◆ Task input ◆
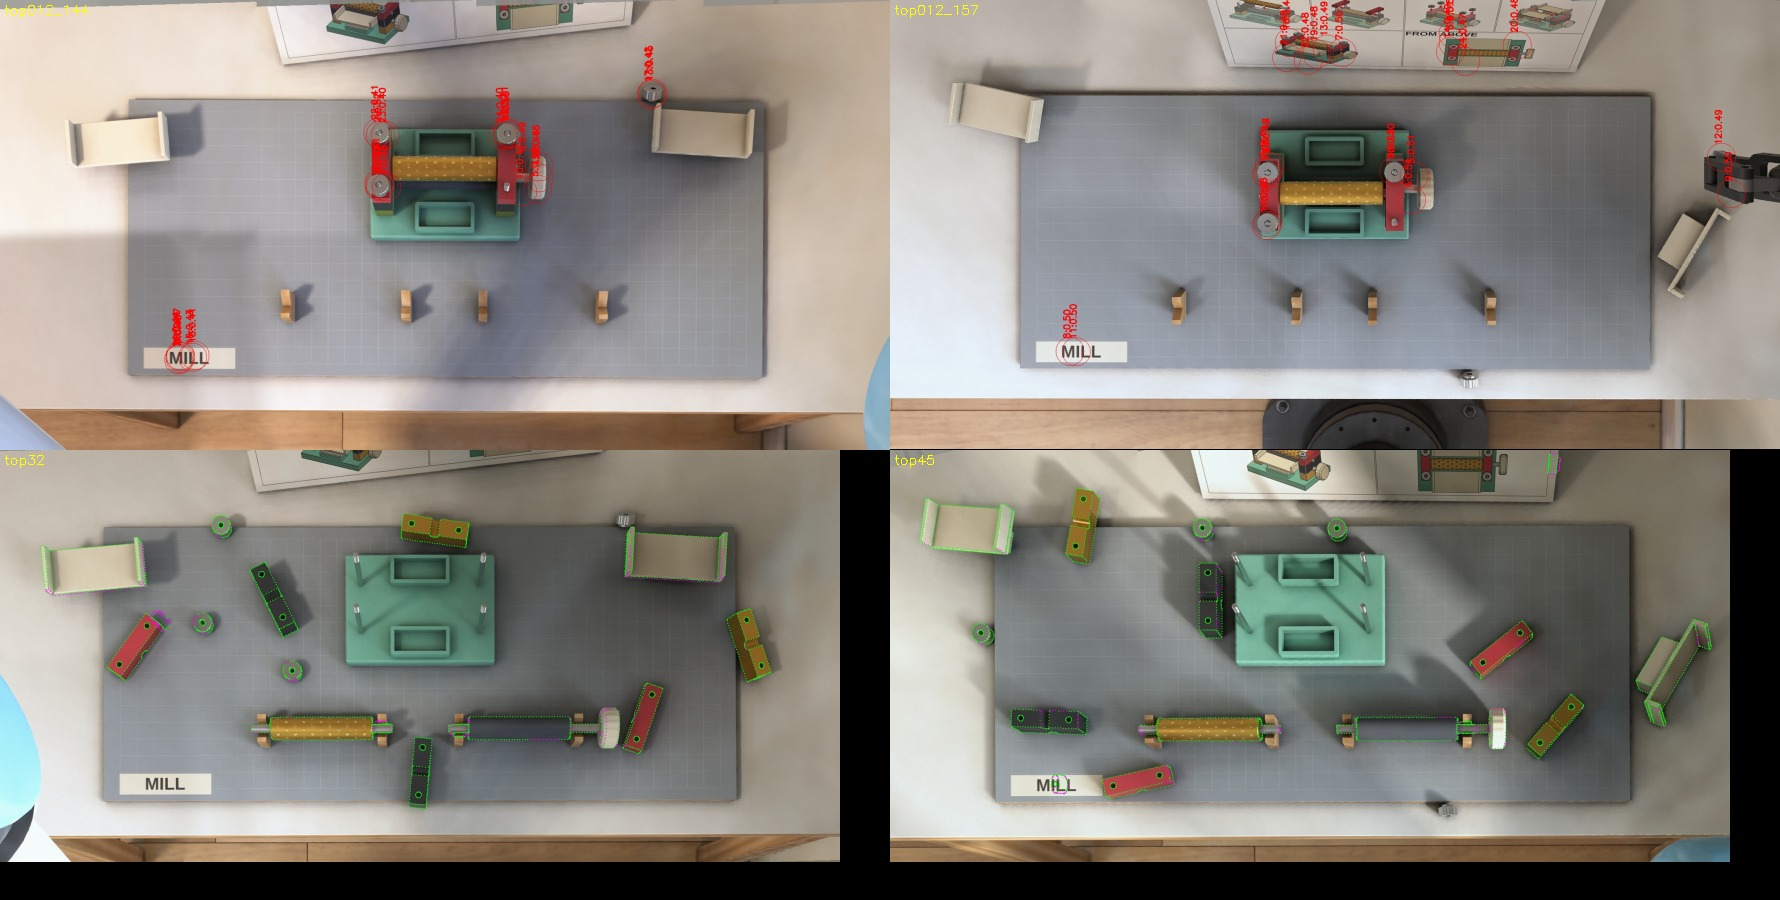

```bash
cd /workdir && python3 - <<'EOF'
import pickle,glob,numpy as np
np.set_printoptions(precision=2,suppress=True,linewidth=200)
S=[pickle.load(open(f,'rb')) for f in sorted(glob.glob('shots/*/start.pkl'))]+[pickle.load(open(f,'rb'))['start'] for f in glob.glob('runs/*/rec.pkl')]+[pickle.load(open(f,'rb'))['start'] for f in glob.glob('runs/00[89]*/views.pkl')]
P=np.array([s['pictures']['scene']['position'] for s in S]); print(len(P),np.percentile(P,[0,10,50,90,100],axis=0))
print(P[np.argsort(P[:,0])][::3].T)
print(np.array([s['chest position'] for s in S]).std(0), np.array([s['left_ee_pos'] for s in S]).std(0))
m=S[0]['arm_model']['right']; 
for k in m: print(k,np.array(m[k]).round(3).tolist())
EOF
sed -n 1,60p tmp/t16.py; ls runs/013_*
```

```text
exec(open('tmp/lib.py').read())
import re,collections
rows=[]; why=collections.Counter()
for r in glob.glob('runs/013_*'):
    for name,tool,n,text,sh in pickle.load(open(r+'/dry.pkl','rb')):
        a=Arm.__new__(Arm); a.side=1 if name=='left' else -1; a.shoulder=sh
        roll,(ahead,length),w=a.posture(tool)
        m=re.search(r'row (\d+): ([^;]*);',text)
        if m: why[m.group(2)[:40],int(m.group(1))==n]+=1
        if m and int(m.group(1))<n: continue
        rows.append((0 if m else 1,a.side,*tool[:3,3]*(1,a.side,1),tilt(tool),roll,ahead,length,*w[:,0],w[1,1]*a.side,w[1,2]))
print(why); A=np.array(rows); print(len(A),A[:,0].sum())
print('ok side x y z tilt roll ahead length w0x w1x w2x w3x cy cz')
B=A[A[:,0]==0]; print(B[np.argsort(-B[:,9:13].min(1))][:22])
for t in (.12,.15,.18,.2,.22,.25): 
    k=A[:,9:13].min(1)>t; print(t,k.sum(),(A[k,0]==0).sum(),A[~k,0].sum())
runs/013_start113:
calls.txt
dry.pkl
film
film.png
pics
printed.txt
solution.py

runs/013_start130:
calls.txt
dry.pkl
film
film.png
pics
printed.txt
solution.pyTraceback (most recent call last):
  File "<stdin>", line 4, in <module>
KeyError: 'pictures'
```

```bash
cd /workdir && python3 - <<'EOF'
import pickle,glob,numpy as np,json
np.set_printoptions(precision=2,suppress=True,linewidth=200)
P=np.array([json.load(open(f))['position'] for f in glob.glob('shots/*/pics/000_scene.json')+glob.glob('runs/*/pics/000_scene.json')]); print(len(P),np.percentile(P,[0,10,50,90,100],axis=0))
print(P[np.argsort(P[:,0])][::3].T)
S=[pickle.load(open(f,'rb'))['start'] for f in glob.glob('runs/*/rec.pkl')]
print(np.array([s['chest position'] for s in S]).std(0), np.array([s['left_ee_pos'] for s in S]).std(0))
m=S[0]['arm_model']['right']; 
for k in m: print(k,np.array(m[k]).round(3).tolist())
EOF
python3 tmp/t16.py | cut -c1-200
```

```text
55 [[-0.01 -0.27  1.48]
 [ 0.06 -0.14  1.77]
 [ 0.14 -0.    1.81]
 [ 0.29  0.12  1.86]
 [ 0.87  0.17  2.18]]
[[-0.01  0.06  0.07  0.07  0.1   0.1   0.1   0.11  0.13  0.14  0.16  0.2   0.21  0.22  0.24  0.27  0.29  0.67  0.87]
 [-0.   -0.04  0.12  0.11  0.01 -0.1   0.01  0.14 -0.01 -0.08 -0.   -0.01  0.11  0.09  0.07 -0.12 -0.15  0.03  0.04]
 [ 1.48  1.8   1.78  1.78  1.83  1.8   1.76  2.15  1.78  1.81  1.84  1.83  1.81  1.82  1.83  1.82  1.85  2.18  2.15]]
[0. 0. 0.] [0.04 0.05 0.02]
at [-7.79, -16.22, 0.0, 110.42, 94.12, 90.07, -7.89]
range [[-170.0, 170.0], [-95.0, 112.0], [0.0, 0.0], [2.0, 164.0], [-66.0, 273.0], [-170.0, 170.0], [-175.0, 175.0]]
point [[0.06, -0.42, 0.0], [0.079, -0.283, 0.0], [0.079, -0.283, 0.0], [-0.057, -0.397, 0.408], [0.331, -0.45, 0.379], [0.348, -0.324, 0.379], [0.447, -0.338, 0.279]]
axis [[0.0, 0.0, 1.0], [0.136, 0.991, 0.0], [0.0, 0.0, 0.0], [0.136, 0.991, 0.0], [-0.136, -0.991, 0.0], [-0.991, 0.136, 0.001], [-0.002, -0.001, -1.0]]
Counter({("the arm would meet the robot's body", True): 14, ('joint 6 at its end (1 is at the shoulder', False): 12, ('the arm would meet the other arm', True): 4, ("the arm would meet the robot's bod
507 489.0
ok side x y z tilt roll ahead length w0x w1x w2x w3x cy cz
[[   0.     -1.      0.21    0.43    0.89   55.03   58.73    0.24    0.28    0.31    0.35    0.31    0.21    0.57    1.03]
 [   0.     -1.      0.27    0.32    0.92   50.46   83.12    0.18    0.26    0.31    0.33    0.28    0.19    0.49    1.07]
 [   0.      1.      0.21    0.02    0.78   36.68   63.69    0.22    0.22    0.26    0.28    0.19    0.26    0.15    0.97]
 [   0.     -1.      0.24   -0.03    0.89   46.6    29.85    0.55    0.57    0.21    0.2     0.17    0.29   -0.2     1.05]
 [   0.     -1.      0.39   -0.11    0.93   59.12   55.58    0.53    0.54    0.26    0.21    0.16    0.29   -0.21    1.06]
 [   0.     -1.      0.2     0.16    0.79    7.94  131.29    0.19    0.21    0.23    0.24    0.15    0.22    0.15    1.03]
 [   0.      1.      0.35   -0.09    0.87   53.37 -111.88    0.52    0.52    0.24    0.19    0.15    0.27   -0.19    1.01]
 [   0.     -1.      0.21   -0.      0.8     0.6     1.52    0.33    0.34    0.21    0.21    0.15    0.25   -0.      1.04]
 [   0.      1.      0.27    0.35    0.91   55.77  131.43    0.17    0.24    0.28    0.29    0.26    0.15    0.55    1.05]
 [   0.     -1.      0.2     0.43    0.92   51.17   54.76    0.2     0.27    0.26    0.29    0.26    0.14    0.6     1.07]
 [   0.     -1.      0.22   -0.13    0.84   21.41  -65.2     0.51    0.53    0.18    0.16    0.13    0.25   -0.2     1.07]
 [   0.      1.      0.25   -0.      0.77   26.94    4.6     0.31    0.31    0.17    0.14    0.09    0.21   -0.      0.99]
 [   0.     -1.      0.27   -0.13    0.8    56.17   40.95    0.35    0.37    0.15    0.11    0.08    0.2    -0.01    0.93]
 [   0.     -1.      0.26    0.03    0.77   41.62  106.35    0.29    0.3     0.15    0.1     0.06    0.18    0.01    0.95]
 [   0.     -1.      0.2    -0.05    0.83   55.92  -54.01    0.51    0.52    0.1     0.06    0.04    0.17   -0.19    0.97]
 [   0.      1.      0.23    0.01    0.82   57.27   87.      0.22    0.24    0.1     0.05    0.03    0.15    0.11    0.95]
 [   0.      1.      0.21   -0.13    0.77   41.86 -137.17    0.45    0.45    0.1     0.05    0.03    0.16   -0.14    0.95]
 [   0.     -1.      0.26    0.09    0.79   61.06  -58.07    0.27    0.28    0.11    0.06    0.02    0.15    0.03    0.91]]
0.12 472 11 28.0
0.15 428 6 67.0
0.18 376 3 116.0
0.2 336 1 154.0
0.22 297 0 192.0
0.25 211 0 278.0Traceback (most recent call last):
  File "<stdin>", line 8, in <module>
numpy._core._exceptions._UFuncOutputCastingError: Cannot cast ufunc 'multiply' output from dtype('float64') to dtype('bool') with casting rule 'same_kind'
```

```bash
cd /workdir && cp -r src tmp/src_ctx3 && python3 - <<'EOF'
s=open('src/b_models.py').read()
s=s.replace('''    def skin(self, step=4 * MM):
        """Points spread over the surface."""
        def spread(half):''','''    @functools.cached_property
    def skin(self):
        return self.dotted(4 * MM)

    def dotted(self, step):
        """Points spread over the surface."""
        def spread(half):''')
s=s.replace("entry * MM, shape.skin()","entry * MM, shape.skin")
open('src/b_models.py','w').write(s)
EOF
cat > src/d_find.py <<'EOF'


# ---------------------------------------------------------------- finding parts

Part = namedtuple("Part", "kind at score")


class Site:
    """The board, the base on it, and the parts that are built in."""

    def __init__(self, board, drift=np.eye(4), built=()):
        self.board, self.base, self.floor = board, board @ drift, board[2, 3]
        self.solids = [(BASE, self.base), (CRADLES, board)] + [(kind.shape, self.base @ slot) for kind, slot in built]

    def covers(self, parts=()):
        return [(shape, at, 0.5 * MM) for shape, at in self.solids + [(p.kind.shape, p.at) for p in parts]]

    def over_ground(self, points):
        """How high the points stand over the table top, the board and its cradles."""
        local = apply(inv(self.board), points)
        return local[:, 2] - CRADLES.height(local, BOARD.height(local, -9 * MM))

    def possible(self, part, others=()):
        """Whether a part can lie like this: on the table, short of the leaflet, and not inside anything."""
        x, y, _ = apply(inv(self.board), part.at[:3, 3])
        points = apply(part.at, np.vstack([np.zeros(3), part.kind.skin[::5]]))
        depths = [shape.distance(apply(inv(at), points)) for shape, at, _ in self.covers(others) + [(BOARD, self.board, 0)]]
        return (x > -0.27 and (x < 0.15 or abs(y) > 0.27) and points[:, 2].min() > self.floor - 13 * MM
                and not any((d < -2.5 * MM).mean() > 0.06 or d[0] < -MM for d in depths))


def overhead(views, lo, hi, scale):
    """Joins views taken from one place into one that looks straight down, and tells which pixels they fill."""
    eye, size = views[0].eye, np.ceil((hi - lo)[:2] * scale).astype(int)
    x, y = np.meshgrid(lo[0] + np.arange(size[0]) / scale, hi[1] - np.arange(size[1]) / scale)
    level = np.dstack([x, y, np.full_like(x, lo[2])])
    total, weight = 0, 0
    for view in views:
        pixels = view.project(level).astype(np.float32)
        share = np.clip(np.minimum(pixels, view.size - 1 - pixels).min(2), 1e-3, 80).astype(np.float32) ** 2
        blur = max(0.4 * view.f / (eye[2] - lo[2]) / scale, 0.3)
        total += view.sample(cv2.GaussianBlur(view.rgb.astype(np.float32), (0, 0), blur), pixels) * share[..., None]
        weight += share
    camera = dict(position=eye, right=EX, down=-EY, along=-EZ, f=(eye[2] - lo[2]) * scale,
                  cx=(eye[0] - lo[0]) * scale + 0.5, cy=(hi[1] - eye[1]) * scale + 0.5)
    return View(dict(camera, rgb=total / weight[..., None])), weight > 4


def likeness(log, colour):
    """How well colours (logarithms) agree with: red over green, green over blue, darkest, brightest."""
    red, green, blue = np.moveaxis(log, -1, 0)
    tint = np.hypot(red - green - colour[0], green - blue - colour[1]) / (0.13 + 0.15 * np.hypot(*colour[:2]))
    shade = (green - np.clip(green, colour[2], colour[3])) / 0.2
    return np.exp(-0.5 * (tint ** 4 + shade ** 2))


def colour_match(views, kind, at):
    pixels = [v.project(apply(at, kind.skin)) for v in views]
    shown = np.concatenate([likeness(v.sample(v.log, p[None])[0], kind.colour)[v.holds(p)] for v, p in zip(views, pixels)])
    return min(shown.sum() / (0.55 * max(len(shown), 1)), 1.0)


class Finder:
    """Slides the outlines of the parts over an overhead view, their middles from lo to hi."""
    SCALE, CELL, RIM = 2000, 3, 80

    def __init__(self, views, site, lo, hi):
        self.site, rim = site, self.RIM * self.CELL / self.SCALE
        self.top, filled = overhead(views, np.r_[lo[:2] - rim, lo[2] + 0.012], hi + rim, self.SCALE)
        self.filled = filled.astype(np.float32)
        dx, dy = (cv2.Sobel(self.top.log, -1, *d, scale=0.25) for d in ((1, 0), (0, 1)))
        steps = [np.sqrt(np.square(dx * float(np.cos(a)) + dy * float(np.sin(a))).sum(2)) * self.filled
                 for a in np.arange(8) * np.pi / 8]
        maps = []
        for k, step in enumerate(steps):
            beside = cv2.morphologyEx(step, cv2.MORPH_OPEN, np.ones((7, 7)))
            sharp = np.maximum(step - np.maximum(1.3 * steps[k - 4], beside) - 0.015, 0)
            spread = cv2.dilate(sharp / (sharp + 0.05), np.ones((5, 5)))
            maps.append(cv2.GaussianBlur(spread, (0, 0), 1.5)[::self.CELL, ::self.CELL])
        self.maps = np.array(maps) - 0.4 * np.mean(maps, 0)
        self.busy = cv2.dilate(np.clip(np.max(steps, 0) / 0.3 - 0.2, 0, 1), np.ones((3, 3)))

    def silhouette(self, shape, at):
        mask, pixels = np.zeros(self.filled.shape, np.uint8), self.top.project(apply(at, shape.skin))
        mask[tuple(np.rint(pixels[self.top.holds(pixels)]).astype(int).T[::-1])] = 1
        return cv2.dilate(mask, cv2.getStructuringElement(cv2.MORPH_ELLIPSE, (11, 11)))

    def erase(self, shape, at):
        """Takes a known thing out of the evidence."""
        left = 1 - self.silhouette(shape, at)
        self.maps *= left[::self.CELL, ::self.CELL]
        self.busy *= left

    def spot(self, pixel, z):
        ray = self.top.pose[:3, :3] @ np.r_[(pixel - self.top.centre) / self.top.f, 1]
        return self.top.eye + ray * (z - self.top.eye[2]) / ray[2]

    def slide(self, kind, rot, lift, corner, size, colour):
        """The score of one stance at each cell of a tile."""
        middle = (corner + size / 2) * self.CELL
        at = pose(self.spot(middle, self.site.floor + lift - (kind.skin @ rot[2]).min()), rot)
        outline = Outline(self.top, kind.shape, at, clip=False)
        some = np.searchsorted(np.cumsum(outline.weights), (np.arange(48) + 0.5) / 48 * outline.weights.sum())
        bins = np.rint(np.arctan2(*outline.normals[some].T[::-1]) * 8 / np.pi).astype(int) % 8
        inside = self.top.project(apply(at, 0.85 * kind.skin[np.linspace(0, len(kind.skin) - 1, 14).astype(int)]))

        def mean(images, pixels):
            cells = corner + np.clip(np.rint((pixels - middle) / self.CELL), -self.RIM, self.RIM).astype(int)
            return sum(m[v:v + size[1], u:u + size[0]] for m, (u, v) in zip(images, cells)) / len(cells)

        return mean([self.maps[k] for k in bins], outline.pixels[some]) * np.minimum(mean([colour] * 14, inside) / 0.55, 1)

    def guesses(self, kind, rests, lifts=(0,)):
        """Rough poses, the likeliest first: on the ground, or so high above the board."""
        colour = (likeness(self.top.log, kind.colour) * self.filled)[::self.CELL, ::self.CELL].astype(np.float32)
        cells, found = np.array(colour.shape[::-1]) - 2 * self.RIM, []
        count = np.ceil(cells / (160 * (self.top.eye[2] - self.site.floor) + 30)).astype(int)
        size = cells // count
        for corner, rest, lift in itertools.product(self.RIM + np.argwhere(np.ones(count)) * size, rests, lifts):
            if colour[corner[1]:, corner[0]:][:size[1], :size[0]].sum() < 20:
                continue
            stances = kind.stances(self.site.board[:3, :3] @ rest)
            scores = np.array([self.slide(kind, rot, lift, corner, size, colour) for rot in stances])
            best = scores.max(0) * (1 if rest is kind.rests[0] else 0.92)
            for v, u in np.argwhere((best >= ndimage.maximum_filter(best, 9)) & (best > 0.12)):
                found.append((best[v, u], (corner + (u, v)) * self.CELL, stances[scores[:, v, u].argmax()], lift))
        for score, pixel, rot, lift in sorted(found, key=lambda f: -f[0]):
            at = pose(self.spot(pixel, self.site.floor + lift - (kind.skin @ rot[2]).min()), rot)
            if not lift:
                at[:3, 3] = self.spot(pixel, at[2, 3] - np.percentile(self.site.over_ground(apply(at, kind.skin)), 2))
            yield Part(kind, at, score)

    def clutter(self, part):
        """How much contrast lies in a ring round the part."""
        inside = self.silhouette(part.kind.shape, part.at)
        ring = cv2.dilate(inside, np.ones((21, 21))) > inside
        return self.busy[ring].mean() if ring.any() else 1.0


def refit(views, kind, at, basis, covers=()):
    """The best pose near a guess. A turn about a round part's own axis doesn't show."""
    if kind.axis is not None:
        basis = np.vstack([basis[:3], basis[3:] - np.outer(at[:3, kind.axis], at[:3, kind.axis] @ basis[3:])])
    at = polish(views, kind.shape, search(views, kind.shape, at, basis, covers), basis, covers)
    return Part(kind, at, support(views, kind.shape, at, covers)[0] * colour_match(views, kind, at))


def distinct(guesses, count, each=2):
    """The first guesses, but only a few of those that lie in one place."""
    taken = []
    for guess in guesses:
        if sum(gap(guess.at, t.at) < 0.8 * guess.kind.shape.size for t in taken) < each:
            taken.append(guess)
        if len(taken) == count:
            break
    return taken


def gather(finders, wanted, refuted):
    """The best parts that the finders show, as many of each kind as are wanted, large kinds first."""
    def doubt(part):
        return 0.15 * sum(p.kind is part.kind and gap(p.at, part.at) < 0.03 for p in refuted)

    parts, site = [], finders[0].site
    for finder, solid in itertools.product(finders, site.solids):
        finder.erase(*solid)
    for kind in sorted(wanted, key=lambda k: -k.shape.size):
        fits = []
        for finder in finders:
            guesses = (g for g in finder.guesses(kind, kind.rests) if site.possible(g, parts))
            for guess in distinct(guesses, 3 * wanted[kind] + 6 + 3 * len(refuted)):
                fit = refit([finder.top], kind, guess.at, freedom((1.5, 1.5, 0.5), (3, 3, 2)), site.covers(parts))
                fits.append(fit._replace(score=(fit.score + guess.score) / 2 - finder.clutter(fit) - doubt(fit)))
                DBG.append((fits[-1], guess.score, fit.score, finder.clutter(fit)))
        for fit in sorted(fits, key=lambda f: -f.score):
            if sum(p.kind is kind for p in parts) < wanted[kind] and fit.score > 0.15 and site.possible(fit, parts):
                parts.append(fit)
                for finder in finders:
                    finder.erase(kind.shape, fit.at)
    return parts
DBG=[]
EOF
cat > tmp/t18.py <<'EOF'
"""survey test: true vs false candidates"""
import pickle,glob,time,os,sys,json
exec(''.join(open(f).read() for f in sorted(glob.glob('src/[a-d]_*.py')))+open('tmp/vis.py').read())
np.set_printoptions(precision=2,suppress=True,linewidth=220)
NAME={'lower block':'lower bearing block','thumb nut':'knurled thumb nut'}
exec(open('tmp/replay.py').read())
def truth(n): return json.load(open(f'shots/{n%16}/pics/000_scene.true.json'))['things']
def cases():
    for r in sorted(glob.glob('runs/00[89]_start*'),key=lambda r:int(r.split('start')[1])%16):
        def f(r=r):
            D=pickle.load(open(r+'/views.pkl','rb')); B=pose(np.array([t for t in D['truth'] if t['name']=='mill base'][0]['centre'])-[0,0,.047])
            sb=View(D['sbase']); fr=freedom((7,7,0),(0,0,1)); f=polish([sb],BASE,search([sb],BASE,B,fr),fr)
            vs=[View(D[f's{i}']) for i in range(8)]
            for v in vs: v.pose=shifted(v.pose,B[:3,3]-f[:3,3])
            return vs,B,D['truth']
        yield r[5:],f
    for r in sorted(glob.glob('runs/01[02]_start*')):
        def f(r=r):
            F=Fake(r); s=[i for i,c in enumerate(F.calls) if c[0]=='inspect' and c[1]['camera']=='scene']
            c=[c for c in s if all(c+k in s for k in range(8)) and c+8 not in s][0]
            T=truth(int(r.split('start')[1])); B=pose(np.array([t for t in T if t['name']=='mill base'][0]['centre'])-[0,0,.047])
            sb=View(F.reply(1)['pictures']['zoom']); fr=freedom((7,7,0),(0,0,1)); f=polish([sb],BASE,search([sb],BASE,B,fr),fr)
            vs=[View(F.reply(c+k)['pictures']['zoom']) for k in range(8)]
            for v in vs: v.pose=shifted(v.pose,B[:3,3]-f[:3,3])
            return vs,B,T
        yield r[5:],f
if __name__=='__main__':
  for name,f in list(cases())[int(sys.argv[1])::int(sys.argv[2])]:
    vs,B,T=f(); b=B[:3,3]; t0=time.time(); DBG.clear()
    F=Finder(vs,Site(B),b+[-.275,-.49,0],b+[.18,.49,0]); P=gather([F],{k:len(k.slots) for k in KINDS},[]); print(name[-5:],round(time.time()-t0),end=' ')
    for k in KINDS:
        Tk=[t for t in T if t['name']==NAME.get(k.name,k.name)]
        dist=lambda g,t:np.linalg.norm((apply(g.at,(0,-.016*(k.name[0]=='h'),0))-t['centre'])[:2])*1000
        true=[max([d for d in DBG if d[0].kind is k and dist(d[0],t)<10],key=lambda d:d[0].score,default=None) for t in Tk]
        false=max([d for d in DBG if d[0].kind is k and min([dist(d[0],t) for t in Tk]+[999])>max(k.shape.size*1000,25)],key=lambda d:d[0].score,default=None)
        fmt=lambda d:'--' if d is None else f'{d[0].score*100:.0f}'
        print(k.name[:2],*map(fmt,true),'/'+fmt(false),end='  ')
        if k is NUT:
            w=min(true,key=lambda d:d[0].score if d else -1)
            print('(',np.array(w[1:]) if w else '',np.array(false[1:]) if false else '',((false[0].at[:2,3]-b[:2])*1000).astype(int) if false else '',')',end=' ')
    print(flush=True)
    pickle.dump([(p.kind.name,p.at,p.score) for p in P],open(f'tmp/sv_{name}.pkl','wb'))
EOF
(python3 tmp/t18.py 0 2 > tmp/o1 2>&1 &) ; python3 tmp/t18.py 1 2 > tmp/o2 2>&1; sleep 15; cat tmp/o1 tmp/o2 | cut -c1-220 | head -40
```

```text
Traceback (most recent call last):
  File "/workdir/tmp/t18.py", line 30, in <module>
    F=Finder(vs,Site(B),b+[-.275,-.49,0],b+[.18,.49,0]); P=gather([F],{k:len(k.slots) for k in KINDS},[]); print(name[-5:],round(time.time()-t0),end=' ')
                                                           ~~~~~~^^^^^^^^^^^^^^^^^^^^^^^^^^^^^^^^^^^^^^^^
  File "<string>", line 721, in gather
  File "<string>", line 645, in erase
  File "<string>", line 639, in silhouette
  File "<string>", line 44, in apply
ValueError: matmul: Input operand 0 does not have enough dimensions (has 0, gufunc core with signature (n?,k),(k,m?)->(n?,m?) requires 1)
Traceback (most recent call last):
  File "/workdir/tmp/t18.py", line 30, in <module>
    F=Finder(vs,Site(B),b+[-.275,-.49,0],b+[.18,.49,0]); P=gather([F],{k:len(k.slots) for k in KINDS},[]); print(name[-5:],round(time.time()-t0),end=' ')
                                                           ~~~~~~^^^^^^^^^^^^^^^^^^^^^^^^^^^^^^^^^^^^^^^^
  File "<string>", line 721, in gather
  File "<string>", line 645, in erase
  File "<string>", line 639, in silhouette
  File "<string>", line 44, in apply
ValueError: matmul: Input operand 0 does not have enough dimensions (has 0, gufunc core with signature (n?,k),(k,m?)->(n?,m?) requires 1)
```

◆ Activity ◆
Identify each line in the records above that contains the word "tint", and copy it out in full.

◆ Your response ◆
    tint = np.hypot(red - green - colour[0], green - blue - colour[1]) / (0.13 + 0.15 * np.hypot(*colour[:2]))
    return np.exp(-0.5 * (tint ** 4 + shade ** 2))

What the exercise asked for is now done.